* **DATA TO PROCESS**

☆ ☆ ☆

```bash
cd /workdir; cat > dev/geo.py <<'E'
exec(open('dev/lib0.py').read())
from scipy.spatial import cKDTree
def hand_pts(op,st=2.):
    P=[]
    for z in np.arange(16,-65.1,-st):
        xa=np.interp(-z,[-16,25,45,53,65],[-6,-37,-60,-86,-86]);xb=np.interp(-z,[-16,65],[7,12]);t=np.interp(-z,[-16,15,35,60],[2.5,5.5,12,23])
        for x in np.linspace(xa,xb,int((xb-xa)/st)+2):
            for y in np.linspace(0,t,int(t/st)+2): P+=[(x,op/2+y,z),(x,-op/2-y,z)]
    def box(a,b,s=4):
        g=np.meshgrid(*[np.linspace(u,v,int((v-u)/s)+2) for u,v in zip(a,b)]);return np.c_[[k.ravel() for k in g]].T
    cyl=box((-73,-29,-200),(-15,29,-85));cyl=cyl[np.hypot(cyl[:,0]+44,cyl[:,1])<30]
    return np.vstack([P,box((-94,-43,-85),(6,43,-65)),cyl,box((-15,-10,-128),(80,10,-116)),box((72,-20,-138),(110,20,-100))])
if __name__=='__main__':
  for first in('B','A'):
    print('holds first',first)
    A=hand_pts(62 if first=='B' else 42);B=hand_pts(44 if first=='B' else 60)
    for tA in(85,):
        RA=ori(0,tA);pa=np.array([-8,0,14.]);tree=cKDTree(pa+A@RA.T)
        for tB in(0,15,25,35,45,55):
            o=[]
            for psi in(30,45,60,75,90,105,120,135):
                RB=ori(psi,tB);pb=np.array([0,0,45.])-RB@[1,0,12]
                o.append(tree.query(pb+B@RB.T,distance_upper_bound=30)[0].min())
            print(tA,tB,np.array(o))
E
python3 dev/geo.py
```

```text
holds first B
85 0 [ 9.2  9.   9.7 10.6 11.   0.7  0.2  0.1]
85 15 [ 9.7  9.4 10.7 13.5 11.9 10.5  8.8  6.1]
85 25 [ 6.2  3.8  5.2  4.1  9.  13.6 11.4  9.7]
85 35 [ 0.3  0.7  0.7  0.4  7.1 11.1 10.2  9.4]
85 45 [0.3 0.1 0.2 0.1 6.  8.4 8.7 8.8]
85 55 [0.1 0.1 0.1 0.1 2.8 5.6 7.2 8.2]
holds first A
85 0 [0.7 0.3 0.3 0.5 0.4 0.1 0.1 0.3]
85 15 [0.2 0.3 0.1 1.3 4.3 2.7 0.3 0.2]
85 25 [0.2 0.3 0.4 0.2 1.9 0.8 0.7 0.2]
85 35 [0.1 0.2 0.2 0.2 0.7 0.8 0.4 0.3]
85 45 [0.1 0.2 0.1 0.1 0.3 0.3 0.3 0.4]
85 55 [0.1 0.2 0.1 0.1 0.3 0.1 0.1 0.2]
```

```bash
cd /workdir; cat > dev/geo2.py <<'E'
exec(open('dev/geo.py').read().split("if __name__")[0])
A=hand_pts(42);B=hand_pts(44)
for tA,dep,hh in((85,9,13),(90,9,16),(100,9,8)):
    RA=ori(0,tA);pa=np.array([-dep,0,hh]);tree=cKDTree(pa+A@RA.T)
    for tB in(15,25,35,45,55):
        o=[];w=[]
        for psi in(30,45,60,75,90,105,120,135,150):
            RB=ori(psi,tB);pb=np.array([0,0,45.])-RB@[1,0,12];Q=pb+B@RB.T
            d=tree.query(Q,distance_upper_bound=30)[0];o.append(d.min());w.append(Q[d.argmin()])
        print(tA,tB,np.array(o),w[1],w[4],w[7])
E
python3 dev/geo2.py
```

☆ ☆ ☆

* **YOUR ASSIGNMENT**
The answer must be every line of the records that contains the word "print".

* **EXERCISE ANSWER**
    print('holds first',first)
            print(tA,tB,np.array(o))
        print(tA,tB,np.array(o),w[1],w[4],w[7])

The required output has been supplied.